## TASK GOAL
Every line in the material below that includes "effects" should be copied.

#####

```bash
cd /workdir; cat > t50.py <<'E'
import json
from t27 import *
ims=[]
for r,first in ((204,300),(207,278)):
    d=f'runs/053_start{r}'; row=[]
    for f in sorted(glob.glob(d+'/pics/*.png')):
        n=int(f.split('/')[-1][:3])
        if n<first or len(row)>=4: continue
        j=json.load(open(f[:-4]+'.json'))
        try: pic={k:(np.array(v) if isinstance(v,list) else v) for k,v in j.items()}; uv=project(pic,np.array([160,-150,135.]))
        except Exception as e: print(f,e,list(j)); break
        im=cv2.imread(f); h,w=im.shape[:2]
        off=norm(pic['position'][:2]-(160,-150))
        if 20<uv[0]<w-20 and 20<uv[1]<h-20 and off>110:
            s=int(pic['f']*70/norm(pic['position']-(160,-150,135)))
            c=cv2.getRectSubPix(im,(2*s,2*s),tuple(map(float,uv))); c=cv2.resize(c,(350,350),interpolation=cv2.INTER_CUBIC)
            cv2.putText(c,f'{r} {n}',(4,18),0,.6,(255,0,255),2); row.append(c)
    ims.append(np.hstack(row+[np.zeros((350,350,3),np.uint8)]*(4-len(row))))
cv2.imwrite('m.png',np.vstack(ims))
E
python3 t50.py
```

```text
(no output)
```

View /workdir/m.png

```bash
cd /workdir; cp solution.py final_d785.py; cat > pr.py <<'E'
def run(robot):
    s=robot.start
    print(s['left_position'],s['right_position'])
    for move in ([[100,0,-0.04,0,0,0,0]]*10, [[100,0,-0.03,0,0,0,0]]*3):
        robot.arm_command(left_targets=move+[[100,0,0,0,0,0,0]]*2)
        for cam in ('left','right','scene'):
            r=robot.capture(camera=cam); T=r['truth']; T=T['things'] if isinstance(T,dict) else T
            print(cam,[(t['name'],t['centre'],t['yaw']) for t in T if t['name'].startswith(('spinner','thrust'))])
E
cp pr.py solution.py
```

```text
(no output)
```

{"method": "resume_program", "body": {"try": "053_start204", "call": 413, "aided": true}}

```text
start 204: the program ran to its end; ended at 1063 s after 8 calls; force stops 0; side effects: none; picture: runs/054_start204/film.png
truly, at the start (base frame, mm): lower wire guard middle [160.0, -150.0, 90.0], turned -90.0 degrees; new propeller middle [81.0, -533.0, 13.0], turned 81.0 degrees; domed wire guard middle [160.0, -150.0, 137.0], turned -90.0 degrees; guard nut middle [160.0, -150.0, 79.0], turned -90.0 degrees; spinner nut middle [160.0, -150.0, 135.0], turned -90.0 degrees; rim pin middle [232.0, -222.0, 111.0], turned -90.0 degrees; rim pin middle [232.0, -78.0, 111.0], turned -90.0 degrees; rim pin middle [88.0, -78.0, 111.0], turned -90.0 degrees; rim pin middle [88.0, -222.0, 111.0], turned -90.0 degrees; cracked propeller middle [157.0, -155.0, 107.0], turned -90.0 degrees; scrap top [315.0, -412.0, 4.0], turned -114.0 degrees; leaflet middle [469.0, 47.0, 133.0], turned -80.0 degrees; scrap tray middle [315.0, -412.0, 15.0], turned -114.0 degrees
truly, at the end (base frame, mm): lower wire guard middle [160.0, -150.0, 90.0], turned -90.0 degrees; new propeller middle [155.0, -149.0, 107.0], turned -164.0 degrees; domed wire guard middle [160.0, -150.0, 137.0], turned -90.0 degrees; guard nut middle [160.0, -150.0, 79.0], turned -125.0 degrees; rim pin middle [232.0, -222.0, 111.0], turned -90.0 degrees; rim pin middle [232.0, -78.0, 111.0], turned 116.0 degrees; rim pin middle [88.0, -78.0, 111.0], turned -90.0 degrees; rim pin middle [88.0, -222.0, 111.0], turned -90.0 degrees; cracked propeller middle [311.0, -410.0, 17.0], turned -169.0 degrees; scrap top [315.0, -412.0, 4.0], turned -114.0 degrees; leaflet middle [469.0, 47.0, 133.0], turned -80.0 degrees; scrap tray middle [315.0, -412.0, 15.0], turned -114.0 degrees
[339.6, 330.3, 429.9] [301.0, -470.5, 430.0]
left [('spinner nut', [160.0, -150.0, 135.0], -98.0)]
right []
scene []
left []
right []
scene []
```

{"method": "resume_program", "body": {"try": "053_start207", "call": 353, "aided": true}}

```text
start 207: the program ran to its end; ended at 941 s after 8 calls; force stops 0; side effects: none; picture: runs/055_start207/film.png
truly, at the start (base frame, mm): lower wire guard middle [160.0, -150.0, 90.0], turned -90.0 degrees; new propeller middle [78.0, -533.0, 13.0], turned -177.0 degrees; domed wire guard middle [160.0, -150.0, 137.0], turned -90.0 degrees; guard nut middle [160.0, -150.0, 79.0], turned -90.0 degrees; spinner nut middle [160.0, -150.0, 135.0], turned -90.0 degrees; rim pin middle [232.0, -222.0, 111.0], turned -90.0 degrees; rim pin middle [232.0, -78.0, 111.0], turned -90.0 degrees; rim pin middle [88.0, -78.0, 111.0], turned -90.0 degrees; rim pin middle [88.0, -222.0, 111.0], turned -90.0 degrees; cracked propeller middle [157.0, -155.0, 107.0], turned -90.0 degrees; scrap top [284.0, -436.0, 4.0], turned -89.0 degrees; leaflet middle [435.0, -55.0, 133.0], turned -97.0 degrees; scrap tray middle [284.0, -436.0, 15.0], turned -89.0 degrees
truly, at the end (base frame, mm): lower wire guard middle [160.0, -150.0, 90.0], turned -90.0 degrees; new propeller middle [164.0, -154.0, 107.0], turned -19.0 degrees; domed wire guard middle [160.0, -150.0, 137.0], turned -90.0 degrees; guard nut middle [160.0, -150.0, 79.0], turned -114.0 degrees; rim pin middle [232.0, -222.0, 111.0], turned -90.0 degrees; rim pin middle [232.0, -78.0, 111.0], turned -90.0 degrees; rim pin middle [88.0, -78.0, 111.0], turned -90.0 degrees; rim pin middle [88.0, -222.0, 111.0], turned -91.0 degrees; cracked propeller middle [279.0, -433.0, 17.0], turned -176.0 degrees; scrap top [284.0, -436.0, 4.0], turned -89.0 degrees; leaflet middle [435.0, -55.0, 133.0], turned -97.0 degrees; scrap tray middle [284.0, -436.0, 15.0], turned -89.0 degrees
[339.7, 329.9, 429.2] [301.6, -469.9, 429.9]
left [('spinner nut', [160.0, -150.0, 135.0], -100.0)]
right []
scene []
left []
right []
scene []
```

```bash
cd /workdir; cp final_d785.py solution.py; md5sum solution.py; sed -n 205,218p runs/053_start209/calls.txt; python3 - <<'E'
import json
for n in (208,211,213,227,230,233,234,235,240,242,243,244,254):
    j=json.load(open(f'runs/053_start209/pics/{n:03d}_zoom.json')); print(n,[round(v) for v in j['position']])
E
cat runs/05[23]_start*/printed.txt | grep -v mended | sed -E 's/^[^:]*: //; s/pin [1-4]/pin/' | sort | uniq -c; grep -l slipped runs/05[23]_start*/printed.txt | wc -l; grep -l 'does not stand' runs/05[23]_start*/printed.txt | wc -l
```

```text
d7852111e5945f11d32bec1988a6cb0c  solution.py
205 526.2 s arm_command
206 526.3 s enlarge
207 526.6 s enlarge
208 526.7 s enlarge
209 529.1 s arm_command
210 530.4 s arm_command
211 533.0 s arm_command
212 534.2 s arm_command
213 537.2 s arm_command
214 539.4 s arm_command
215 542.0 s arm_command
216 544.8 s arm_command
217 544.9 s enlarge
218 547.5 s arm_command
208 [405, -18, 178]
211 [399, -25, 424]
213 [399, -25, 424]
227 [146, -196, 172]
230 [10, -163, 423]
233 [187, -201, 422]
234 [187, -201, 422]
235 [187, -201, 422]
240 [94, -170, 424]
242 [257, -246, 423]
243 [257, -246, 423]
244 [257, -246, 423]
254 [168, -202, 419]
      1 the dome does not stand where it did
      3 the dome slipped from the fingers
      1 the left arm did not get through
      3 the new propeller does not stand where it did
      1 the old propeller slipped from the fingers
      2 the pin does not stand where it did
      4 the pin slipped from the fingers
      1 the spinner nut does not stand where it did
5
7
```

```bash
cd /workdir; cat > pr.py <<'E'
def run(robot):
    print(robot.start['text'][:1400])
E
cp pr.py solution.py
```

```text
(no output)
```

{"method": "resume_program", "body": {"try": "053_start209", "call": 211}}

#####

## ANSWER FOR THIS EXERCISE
start 204: the program ran to its end; ended at 1063 s after 8 calls; force stops 0; side effects: none; picture: runs/054_start204/film.png
start 207: the program ran to its end; ended at 941 s after 8 calls; force stops 0; side effects: none; picture: runs/055_start207/film.png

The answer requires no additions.